İTÜ öğretim üyesi Prof. Dr. Hüseyin toros, İstanbul’da motorlu araç sayısındaki fazlalığın sıcaklığı yükselttiğini belirterek “Kar yağacakken yağmur yağıyor” dedi, şoförlere tavsiyede bulundu.
ABD merkezli bir firmanın 2024 raporuna nazaran trafik tıkanıklığında New York’u geride bırakarak birinci sıraya yerleşen İstanbul’da bu durum iklimi de değiştiriyor. İstanbul Teknik Üniversitesi (İTÜ) İklim Bilimi ve Meteoroloji Mühendisliği Kısmı Öğretim Üyesi Prof. Dr. Hüseyin Toros, bu durumun nedenini şöyle anlattı:
“Atmosfere saldığımız her bir kirletici direkt sıhhatimizi etkiliyor fakat dolaylı tesirleri de var. İstanbul’da arazi yapısı büsbütün değişmiş durumda, daha çok asfalt, araç ve insan var. İstanbul’daki her bir araç bir soba. Her bir aracın egzozundan kirletici gazlar, parçacık hususlar araç hareket edince ortaya çıkıyor. Bu parçacık unsurlar atmosfere karışıyor ve atmosferin kimyasal yapısını değiştiriyor. Kentlerde, ‘şehir ısı adası’ dediğimiz bir kubbe meydana geliyor.
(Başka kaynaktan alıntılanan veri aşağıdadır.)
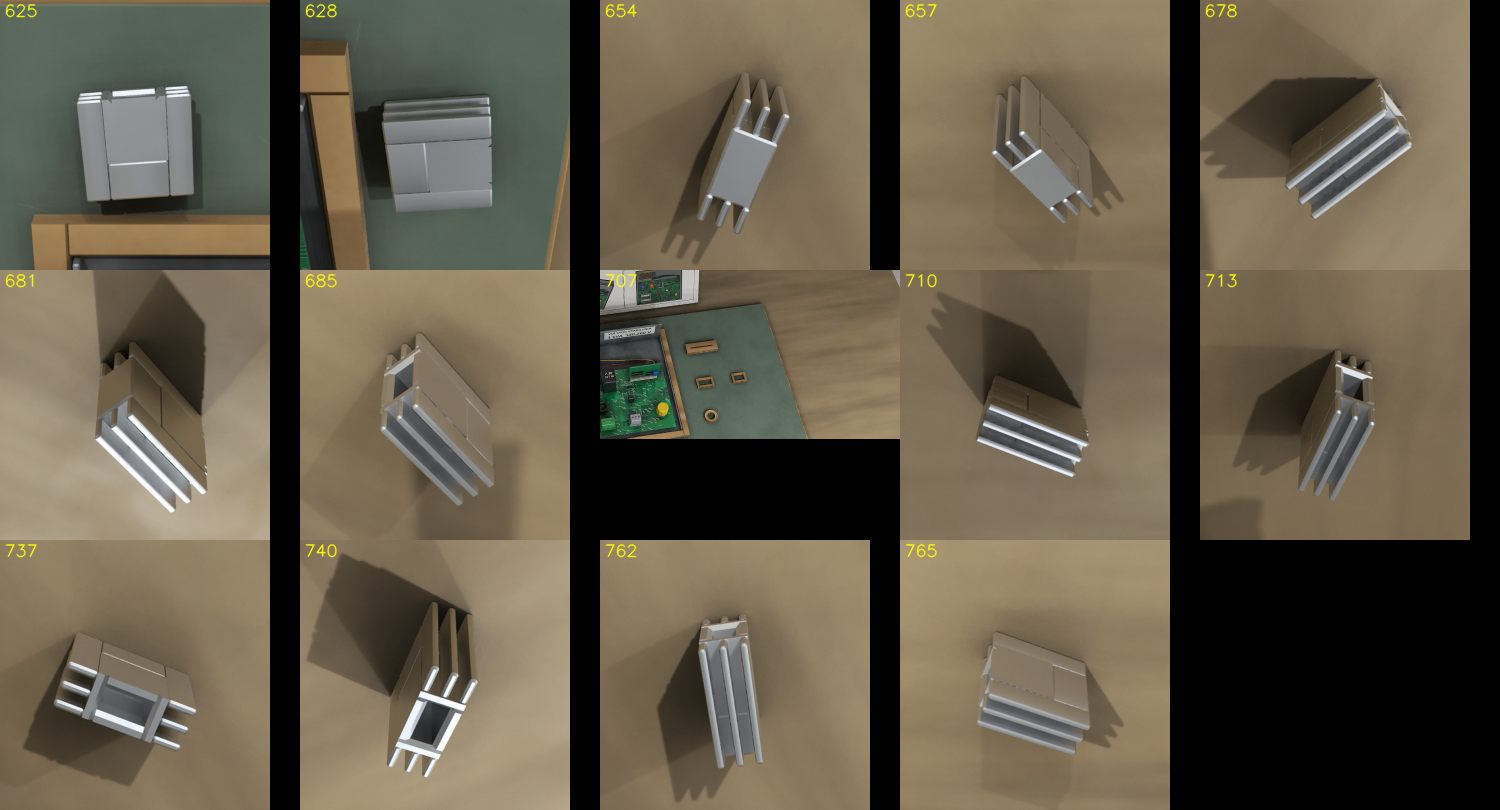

Bu günlerde herkes kar yağışı bekliyor. Kar yağışı için 0 dereceye yakın ya da daha altında sıcaklık olması gerekiyor. Düşünün, sıcaklık İstanbul merkezinde kent ısı adasından ötürü 2 derece. Araç sayısı bu kadar olmasaydı, sıcaklık tahminen 0 dereceye düşecekti. Kar yağacakken yağmur halinde yağıyor, kar yağışına mahzur olabiliyor. Bu tıp yapılan çalışmalar da var. Biz yalnızca konforumuzu düşünüyoruz. Bir yere gitmek için aracın egzozdan çıkan kirletici atmosferimizde kısa vade yahut uzun vadeli farklı olumsuz tesirlerle bizi karşı karşıya bırakabiliyor.”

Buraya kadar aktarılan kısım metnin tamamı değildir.